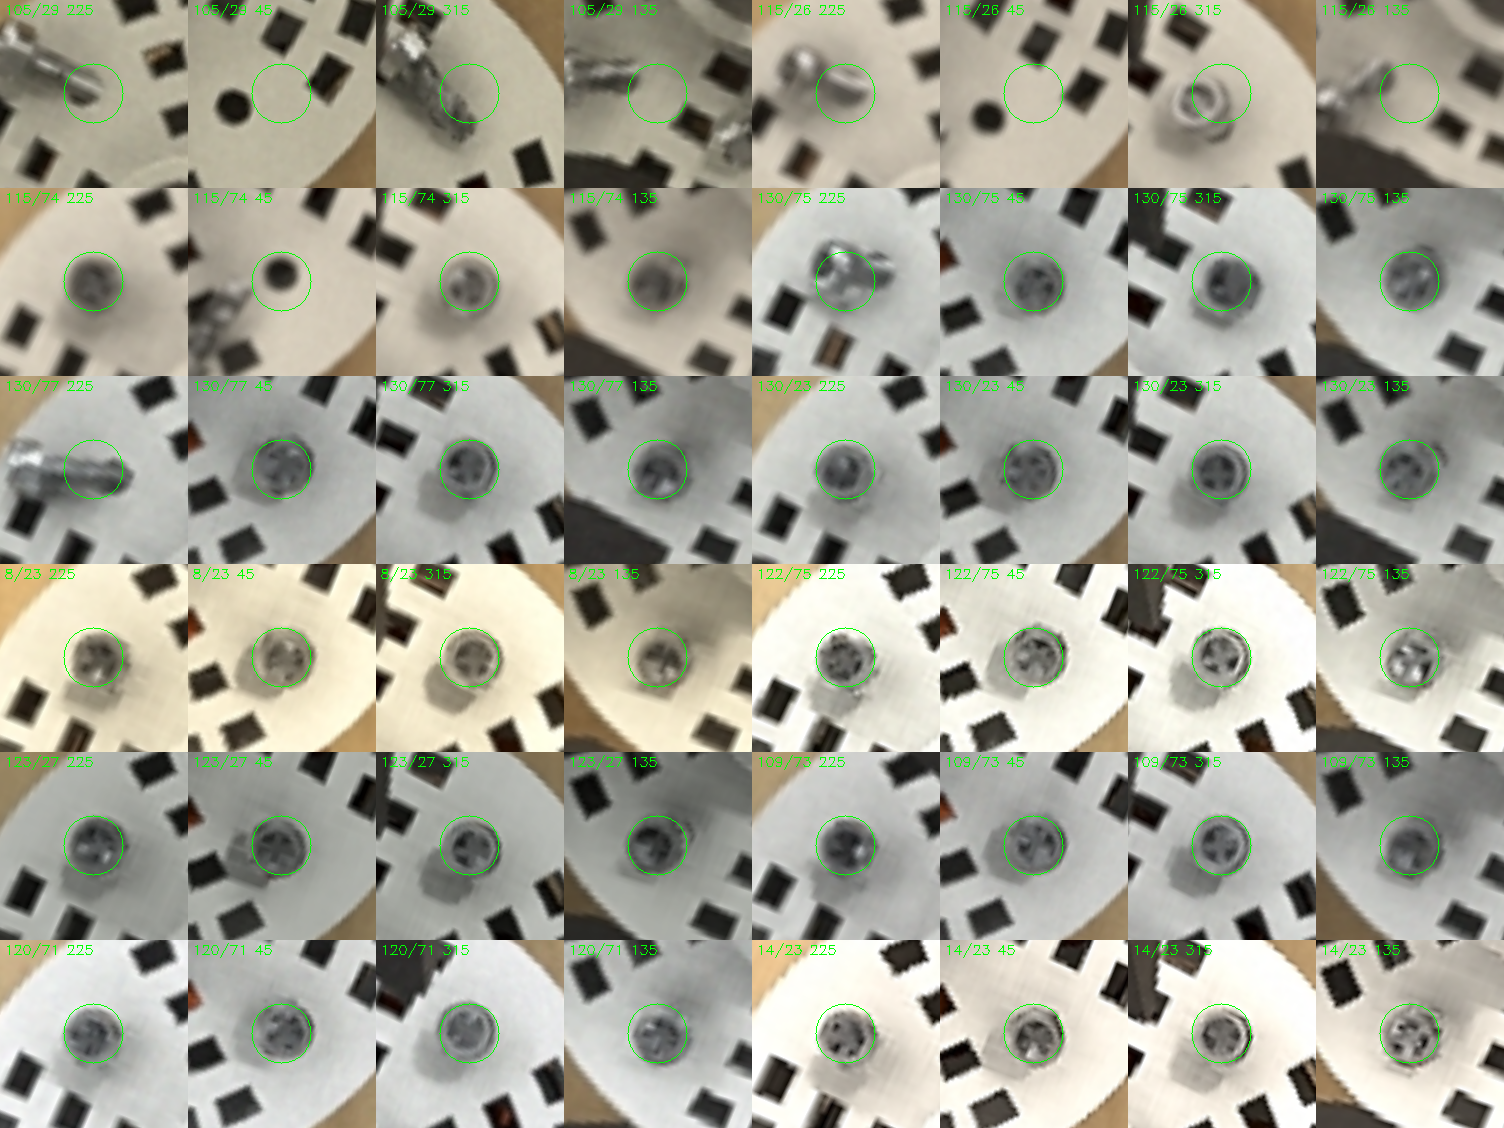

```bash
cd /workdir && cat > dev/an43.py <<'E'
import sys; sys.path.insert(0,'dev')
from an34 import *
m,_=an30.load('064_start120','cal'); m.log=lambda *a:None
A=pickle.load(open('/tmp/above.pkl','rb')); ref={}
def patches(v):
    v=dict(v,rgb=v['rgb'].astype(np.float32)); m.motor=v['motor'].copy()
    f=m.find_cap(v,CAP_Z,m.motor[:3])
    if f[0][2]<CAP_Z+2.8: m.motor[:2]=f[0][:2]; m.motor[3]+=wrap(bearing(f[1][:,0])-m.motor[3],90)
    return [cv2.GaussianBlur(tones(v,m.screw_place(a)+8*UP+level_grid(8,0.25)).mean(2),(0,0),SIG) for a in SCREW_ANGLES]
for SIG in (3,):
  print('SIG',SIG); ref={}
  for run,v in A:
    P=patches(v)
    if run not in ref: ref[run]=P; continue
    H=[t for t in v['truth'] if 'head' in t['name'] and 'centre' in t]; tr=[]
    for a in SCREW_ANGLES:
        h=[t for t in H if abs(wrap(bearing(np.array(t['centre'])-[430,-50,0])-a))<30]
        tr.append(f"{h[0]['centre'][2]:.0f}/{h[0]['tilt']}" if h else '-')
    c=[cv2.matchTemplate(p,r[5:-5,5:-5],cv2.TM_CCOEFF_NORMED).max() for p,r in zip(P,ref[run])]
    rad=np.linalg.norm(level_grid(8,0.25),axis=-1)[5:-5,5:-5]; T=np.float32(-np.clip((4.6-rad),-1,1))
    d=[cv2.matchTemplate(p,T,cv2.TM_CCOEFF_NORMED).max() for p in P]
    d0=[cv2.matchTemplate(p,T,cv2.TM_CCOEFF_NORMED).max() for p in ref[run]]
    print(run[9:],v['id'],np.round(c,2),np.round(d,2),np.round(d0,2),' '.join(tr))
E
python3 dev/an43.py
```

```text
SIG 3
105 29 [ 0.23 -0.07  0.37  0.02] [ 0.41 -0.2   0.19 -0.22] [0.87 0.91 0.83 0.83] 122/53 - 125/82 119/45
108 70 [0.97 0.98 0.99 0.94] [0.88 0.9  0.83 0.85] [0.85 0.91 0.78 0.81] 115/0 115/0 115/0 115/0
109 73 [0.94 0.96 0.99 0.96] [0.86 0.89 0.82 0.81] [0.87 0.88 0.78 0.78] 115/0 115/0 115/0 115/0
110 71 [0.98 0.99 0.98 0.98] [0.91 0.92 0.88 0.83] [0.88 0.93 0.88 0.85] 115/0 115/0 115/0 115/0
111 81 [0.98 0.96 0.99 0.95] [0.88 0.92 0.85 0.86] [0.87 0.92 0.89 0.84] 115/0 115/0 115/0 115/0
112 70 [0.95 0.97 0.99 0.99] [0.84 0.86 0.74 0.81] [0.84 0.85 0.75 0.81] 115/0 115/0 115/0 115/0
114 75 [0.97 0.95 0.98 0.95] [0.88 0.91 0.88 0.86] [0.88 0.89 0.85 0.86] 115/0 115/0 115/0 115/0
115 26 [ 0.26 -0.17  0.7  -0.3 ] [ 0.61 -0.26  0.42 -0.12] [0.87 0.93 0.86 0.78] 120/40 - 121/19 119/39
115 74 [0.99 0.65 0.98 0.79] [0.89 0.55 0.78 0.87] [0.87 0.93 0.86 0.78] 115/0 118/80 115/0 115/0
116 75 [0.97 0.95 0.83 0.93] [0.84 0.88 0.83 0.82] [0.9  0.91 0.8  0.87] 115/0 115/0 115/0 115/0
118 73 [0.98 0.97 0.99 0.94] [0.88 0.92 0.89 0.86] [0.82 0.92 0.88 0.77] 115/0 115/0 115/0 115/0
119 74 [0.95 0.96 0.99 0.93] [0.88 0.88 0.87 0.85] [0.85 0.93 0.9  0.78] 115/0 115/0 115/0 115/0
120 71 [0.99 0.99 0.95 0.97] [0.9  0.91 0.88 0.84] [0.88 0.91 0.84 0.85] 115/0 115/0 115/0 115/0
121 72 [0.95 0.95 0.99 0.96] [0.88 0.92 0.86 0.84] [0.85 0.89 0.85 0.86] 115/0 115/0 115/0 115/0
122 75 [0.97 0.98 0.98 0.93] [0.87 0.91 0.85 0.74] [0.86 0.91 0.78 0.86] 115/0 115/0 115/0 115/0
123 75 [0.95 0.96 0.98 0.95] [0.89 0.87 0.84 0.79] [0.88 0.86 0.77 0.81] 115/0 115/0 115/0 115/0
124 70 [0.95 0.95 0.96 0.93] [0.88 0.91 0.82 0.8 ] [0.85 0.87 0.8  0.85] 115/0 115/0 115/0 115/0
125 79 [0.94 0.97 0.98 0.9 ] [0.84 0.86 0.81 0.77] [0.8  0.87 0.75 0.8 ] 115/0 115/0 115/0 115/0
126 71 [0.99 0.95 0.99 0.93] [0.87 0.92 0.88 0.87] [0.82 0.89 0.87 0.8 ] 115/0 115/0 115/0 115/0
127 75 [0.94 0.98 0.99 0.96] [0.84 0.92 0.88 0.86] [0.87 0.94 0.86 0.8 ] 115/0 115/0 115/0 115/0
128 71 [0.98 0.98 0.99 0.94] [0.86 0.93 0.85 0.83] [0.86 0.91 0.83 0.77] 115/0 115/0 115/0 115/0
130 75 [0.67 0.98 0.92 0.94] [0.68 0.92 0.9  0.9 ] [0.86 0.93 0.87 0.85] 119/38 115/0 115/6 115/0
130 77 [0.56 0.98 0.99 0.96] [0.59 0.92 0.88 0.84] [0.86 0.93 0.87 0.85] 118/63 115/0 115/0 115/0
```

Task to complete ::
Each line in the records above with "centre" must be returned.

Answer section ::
    H=[t for t in v['truth'] if 'head' in t['name'] and 'centre' in t]; tr=[]
        h=[t for t in H if abs(wrap(bearing(np.array(t['centre'])-[430,-50,0])-a))<30]
        tr.append(f"{h[0]['centre'][2]:.0f}/{h[0]['tilt']}" if h else '-')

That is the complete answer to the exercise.